Positron emission tomography (PET) is an imaging modality widely used in the study of neurodegeneration to image the accumulation of the misfolded proteins such as amyloid-β (Aβ) and tau. The aims of this thesis were to investigate Aβ accumulation in Alzheimer’s disease (AD) using mathematical modelling and perform kinetic modelling of the novel tau radiotracer [18F]-AV1451 in corticobasal degeneration (CBD) and traumatic brain injury (TBI). The main contributions of this thesis are:
Aβ - Modelling the spatiotemporal distribution of Aβ in AD. The spatiotemporal distribution of Aβ in AD was modelled using a network diffusion model and a four-parameter logistic growth model. Results suggest the spatiotemporal distribution of Aβ in AD results from properties of the local tissue environment rather than long-term spreading from seed regions.

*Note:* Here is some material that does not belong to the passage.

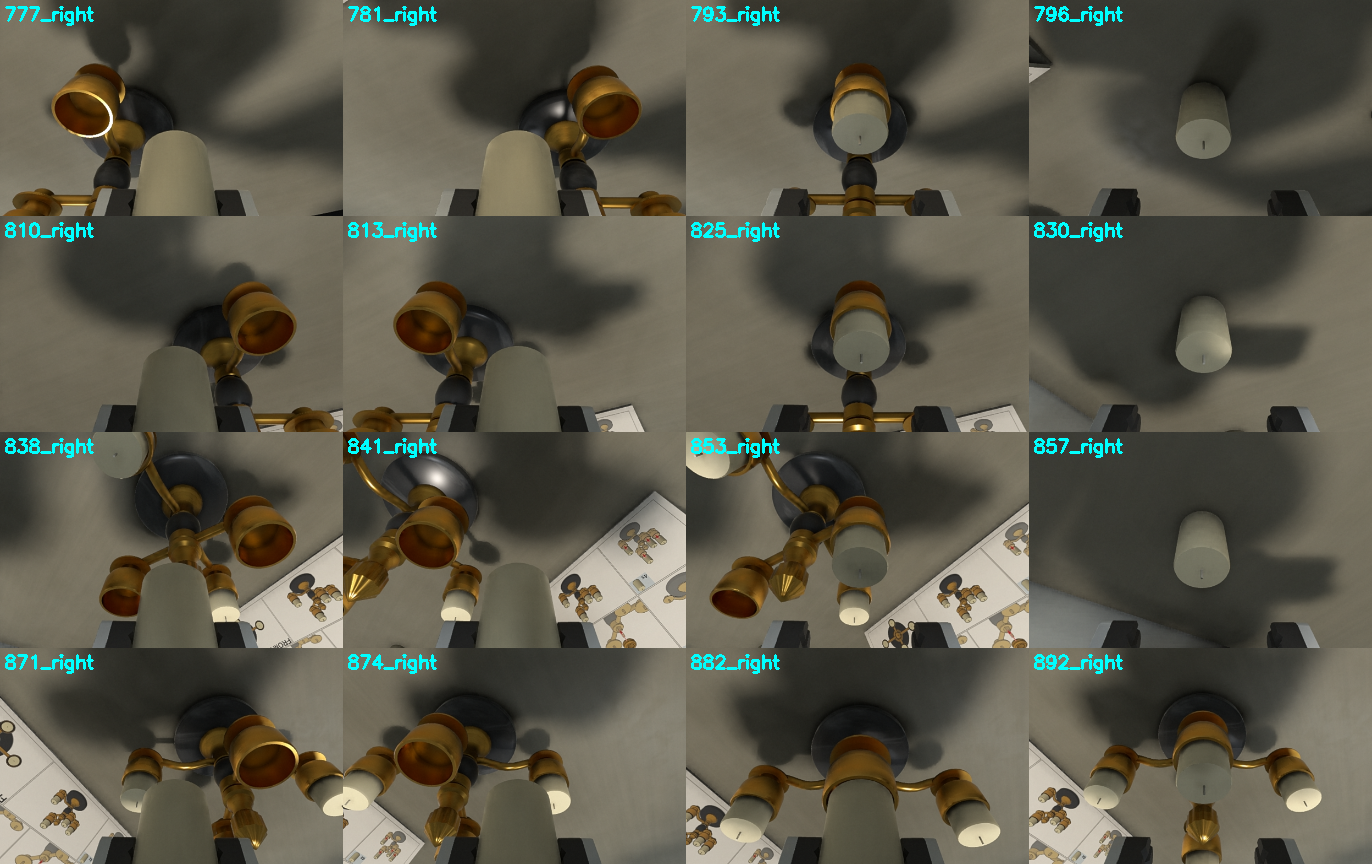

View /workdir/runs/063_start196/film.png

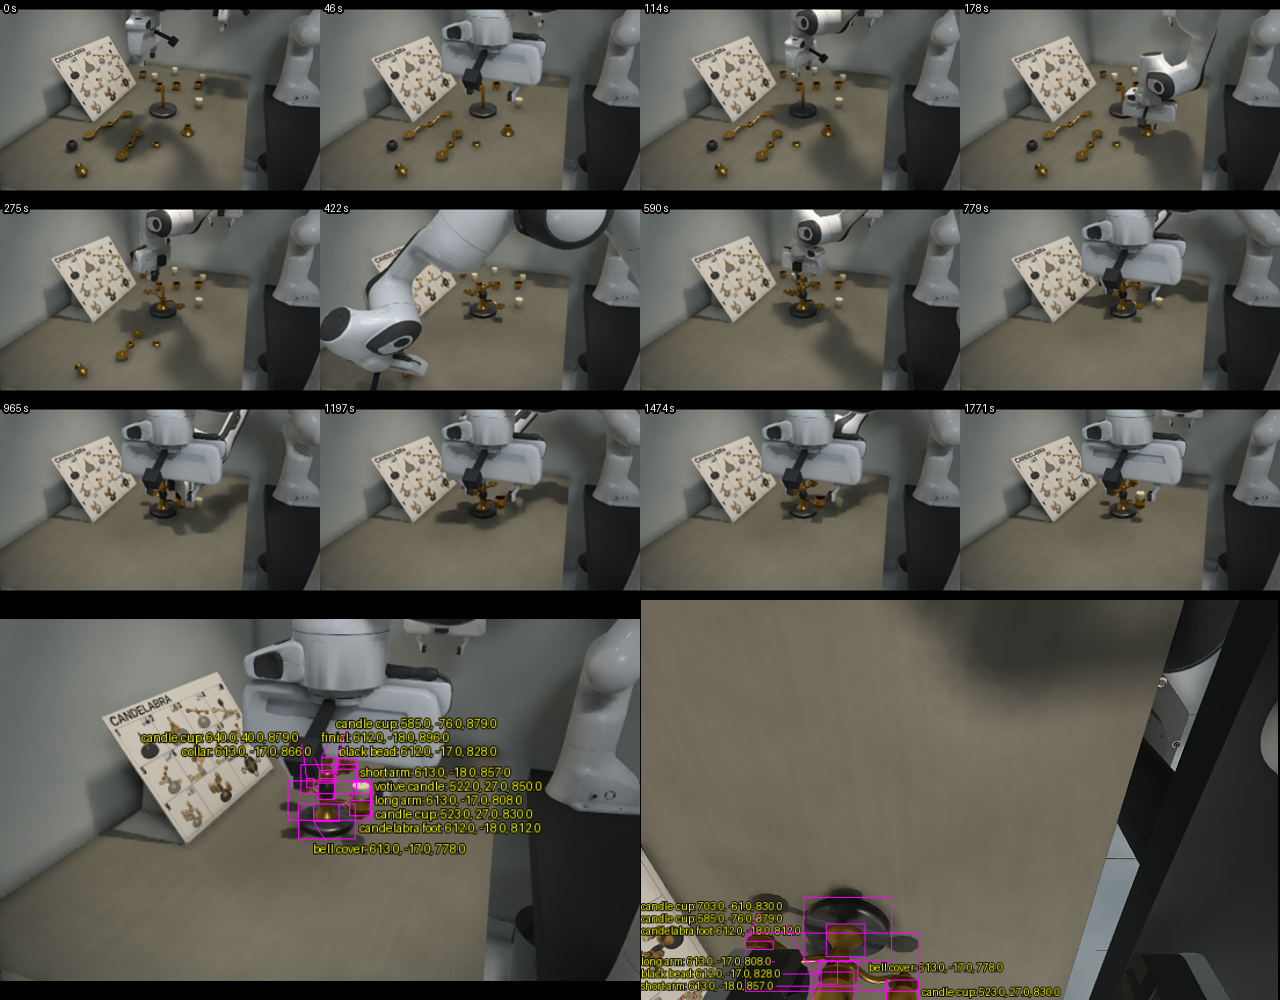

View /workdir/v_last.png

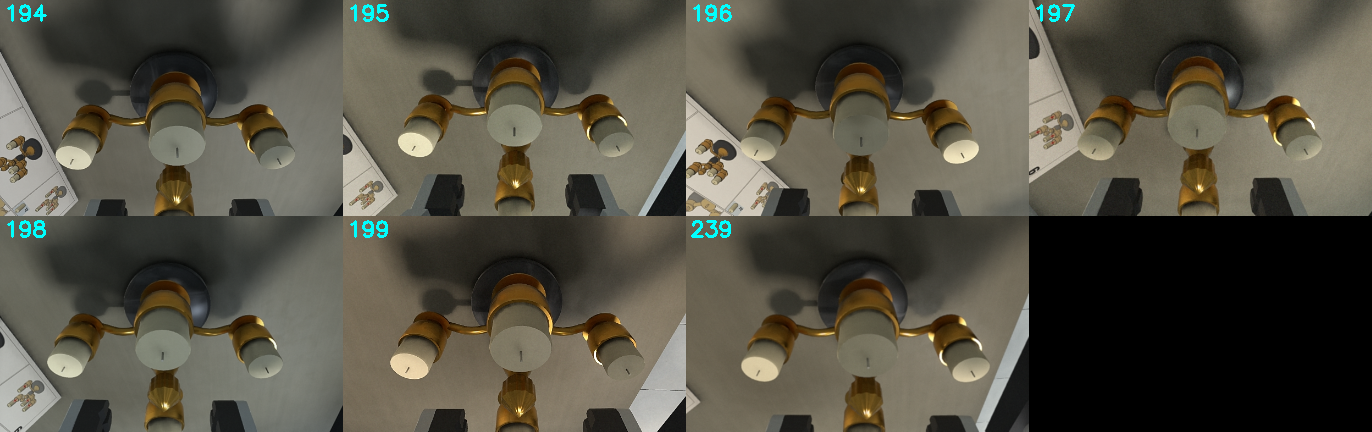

Aβ - Amyloid Load - Using parametric images derived from the logistic growth model, a new out- come measure, amyloid load AβL was defined for a single [18F]-AV45 Aβ PET scan. It had greater sensitivity than the currently used mean cortical SUVr out- come measure and will improve the power to detect signal changes in future trials of novel anti-Aβ therapeutics.
Tau - Kinetic modelling of [18F]-AV1451
Dynamic [18F]-AV1451 PET data from a CBD study was effectively modelled with a reversible two-tissue compartmental model, the simplified reference tis- sue model (SRTM) and standardised uptake value ratio (SUVr). SRTM was used to quantify [18F]-AV1451 uptake in a TBI study consisting of 32 subjects. There were no differences between patients and controls at the ROI level and the voxel level analysis revealed heterogeneous radiotracer uptake amongst patients. It is impossible to tell whether increased PET signal is due to tau or off-target binding.